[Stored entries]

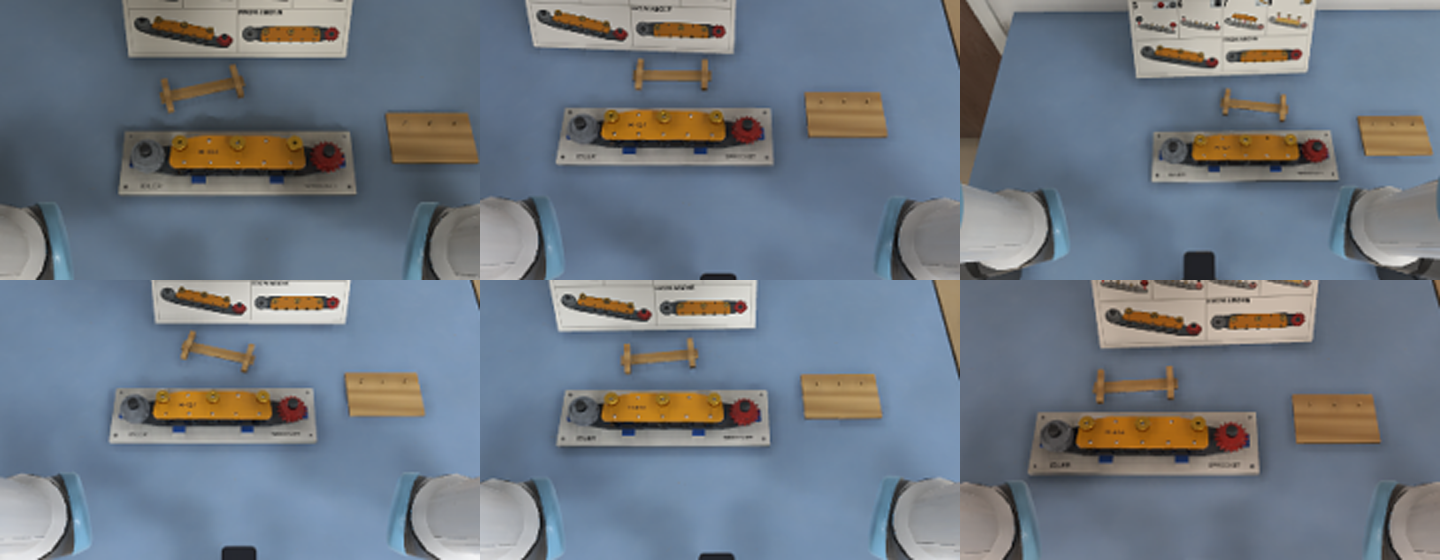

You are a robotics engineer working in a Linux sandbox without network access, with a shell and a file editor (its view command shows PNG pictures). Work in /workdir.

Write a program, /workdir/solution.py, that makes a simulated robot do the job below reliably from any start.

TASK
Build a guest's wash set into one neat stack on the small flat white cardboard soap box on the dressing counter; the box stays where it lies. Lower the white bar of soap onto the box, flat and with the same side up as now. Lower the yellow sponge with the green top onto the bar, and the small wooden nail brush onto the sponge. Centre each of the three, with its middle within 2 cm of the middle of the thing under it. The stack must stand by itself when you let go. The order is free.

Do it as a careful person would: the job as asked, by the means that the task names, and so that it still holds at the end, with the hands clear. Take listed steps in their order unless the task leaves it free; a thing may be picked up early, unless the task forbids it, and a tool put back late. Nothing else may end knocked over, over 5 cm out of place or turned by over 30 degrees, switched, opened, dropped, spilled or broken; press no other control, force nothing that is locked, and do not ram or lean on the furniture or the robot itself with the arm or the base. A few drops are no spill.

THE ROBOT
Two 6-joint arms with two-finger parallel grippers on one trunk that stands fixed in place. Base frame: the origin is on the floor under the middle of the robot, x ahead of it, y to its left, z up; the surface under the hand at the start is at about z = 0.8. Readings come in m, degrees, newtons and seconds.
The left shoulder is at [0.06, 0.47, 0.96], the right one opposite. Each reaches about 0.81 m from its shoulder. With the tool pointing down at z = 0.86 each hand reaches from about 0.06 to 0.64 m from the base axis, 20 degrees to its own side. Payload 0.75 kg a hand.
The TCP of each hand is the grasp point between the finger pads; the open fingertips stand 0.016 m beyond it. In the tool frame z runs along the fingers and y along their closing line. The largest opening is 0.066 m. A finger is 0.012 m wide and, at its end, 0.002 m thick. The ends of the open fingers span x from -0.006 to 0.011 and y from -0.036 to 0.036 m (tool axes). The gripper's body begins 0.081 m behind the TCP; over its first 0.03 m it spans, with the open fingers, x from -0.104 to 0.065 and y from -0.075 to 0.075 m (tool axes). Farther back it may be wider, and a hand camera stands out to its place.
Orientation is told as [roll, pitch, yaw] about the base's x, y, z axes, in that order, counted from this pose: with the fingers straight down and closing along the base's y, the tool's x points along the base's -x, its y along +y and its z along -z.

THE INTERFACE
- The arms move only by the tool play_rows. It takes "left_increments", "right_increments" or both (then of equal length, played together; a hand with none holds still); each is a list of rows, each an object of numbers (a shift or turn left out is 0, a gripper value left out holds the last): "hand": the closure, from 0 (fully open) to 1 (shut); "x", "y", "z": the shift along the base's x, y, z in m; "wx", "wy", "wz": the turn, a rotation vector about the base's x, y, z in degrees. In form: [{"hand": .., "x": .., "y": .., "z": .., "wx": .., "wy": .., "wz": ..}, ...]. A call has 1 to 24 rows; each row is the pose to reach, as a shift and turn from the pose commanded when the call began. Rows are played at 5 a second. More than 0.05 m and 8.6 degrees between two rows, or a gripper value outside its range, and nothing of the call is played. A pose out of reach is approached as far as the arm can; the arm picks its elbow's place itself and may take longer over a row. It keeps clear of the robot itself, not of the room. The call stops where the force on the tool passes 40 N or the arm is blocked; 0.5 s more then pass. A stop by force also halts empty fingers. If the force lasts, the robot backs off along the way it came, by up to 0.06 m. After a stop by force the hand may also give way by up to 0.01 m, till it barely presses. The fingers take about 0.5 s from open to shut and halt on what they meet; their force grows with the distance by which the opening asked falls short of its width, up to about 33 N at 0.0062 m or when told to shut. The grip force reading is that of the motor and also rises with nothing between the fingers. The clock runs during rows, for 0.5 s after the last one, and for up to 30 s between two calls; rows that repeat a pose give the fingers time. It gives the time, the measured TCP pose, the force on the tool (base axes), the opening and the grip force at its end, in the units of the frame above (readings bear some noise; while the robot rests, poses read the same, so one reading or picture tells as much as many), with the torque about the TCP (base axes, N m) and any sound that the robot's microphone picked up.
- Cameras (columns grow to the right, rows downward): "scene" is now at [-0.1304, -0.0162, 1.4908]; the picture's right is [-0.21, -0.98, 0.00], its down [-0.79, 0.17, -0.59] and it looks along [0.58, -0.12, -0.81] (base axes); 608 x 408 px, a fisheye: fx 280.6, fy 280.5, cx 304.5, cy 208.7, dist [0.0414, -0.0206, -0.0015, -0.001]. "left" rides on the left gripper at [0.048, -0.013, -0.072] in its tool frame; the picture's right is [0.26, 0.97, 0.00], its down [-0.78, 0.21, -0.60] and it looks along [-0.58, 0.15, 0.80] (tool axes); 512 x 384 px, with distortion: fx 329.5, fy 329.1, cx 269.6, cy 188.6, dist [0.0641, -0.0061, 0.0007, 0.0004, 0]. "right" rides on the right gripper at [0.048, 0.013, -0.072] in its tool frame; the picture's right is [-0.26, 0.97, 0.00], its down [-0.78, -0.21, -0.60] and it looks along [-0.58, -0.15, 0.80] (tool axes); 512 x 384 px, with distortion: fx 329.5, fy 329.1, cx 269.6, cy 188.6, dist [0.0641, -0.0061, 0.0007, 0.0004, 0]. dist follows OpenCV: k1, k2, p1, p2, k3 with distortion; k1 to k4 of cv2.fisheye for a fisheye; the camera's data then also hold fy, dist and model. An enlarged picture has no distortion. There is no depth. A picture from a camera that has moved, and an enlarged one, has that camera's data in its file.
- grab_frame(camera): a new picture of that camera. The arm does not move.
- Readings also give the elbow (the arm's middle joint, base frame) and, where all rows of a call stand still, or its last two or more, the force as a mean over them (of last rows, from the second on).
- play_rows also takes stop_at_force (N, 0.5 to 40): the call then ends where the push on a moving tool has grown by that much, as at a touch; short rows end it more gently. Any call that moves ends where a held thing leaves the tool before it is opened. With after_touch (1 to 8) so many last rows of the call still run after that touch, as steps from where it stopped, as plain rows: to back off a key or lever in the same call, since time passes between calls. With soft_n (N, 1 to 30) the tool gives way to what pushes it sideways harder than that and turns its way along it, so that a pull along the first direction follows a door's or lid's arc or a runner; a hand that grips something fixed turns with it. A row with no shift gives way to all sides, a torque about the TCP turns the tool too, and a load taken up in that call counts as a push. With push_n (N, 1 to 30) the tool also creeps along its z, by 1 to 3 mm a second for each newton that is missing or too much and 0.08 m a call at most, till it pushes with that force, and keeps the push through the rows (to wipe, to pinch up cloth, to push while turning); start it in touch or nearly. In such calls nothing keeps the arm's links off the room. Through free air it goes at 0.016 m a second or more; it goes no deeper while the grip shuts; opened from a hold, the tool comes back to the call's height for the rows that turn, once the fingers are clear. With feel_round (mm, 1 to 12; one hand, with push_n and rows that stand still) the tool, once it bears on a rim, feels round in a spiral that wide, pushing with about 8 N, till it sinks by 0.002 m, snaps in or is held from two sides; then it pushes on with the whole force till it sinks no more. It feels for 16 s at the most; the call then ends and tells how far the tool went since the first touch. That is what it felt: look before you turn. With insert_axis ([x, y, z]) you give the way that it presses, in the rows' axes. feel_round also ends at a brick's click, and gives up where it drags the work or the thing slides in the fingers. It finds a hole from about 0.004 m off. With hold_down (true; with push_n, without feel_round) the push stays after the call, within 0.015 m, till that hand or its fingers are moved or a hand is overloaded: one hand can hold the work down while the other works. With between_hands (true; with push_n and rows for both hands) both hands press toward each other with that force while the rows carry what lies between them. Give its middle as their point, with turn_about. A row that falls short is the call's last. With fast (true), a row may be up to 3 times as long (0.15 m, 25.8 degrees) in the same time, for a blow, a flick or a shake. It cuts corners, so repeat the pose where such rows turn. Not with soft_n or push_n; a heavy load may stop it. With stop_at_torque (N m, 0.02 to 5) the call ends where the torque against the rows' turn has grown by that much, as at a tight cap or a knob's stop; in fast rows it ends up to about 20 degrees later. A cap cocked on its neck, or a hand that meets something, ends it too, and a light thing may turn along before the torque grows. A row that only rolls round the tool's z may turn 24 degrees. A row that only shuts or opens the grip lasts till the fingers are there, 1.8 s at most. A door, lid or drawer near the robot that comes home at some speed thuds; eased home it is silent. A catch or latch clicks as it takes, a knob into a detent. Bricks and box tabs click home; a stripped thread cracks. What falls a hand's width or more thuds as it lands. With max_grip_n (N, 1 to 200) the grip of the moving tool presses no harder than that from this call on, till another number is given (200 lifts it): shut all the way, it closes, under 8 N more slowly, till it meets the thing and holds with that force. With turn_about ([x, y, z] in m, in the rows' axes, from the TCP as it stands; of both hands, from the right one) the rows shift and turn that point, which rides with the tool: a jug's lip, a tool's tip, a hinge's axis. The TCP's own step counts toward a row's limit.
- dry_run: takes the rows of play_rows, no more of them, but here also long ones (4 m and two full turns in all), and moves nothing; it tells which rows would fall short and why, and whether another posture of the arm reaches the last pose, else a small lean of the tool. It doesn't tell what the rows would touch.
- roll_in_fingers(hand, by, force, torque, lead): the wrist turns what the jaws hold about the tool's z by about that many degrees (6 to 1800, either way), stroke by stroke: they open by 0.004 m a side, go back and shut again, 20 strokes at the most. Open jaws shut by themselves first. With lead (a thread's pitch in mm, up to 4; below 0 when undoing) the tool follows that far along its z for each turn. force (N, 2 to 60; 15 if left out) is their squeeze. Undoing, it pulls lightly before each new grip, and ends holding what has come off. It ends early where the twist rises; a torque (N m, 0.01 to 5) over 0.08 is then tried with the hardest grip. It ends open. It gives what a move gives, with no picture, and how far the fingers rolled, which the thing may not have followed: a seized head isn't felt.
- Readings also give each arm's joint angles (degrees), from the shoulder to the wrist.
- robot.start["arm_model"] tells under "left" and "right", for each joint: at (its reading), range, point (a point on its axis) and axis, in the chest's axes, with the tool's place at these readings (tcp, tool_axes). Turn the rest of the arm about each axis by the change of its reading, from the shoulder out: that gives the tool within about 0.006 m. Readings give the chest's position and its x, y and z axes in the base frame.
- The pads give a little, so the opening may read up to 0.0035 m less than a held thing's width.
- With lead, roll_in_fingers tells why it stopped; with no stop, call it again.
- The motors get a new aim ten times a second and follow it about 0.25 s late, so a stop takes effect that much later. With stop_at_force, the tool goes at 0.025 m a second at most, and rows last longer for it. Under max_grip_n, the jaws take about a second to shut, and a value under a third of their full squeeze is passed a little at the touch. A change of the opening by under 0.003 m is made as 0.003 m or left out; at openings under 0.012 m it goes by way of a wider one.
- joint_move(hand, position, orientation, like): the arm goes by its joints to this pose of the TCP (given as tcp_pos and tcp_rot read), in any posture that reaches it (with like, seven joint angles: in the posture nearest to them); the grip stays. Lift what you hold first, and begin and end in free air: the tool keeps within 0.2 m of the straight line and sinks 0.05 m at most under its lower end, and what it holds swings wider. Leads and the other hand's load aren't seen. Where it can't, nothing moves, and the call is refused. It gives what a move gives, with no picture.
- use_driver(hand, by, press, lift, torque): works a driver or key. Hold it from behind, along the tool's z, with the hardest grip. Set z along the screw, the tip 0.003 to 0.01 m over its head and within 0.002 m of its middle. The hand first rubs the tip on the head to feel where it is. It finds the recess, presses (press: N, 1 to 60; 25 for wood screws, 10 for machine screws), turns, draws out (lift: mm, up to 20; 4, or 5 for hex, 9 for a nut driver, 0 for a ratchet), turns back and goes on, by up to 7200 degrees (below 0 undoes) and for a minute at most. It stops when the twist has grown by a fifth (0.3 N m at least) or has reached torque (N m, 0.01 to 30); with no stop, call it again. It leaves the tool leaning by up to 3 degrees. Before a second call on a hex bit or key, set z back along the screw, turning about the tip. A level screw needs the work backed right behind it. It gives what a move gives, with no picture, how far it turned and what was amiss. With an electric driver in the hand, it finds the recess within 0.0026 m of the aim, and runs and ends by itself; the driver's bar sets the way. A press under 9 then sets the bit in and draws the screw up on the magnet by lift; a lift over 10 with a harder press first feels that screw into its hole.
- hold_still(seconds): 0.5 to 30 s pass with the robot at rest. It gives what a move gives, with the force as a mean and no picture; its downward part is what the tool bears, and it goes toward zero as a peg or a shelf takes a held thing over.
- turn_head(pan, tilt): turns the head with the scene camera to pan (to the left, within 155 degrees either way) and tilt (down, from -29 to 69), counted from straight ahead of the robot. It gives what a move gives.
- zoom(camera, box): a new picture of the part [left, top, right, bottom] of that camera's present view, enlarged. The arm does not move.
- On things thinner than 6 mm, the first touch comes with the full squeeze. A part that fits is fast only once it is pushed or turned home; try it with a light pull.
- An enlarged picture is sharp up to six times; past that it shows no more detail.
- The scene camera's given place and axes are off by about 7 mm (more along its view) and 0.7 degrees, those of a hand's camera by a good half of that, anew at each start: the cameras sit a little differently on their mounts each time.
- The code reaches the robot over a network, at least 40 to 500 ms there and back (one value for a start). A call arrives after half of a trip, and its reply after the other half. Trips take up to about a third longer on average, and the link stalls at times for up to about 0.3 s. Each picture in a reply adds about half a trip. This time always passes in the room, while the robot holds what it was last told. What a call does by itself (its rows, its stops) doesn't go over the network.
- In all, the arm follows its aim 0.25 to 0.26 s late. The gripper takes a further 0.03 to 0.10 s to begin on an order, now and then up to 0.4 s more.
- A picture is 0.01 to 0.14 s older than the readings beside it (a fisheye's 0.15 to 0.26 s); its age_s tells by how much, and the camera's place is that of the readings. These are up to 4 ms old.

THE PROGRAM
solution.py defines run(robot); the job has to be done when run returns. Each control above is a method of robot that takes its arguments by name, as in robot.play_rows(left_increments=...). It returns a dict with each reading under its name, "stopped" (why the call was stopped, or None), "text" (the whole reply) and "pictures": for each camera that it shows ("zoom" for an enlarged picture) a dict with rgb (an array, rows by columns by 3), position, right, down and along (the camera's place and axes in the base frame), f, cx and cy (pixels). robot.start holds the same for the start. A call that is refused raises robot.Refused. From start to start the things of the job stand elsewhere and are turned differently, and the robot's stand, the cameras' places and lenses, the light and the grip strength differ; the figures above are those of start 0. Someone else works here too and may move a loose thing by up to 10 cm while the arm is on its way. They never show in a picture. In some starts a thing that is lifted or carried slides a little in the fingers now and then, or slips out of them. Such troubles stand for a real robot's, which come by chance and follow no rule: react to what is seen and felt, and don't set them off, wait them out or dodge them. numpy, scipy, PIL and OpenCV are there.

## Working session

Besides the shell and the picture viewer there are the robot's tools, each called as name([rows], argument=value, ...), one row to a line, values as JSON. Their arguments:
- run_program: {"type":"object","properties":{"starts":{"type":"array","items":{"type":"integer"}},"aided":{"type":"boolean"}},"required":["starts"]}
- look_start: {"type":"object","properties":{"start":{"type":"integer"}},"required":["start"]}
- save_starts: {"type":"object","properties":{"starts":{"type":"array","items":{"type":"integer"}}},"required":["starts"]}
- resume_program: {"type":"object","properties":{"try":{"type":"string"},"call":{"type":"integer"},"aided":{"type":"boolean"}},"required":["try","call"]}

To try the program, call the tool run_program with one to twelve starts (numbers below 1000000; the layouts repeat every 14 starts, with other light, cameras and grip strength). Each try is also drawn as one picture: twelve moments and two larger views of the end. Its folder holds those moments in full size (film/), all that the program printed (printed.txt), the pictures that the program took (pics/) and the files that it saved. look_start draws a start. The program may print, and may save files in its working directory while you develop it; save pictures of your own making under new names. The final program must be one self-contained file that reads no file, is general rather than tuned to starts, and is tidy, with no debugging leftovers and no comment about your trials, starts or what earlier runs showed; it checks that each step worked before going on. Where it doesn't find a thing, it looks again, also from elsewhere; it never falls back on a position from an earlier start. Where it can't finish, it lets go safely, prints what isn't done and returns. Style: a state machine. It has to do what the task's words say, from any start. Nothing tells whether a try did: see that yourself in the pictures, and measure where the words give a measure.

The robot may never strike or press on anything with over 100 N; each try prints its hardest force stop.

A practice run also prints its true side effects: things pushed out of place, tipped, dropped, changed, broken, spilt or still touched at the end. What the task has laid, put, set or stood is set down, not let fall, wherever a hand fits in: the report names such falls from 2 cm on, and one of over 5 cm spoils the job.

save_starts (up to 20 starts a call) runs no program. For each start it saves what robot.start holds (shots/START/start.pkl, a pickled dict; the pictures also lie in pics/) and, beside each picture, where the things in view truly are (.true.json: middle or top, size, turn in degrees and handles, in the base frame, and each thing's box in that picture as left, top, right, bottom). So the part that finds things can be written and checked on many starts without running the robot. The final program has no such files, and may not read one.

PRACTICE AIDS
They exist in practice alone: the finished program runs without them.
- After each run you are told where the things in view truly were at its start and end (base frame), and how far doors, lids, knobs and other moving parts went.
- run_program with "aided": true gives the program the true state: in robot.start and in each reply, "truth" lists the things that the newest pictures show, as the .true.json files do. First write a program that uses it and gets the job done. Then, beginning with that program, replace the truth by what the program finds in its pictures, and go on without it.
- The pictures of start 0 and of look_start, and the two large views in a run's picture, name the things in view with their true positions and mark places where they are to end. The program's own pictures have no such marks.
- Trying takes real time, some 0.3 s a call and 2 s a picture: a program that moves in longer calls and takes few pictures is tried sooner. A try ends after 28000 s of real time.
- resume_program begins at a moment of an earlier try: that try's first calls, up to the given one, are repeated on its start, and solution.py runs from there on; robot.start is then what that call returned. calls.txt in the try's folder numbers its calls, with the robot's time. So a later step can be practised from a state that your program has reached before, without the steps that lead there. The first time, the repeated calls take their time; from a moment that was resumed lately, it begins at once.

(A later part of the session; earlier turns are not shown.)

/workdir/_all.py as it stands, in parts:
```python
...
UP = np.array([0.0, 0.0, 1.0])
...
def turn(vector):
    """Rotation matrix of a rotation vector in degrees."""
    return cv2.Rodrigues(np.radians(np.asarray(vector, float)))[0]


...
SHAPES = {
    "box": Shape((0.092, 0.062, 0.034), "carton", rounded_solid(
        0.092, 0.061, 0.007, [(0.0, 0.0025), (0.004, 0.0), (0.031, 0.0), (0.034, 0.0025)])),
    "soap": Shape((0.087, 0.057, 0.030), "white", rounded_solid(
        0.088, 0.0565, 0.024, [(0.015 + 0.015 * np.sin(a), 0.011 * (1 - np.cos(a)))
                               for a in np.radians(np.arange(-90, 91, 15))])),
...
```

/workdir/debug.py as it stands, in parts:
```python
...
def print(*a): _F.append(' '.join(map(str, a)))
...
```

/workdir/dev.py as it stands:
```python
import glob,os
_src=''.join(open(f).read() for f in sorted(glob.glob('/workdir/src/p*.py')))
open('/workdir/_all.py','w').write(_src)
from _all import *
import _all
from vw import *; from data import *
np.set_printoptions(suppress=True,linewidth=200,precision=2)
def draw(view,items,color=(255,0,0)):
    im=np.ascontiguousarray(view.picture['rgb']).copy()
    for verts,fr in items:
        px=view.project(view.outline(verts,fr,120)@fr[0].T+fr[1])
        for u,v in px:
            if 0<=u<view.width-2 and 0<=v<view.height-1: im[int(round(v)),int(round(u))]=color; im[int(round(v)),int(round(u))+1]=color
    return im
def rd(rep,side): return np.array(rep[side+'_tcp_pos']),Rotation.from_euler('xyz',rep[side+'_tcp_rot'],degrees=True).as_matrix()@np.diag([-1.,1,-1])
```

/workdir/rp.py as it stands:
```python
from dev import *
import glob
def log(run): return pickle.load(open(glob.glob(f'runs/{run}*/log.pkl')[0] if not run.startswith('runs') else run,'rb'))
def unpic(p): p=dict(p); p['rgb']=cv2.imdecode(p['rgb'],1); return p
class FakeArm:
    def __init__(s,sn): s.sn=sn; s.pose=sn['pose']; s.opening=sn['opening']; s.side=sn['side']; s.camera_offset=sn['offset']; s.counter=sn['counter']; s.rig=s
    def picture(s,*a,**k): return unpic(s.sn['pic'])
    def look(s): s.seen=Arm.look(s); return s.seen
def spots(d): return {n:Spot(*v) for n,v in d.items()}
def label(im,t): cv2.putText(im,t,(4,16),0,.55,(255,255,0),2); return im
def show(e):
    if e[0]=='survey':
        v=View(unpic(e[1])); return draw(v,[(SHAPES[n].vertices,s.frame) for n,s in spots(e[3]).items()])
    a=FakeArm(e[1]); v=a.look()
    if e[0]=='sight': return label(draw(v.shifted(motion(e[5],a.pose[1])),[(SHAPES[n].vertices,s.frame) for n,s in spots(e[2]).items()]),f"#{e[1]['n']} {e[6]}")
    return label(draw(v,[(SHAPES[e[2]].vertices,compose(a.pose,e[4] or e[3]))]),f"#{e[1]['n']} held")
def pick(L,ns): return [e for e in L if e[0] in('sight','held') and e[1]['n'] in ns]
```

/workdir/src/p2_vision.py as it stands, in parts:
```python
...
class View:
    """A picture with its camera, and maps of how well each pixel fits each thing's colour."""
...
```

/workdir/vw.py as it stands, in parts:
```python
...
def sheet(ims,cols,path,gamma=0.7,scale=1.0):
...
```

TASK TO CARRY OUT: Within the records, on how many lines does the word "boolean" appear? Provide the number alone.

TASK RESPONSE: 2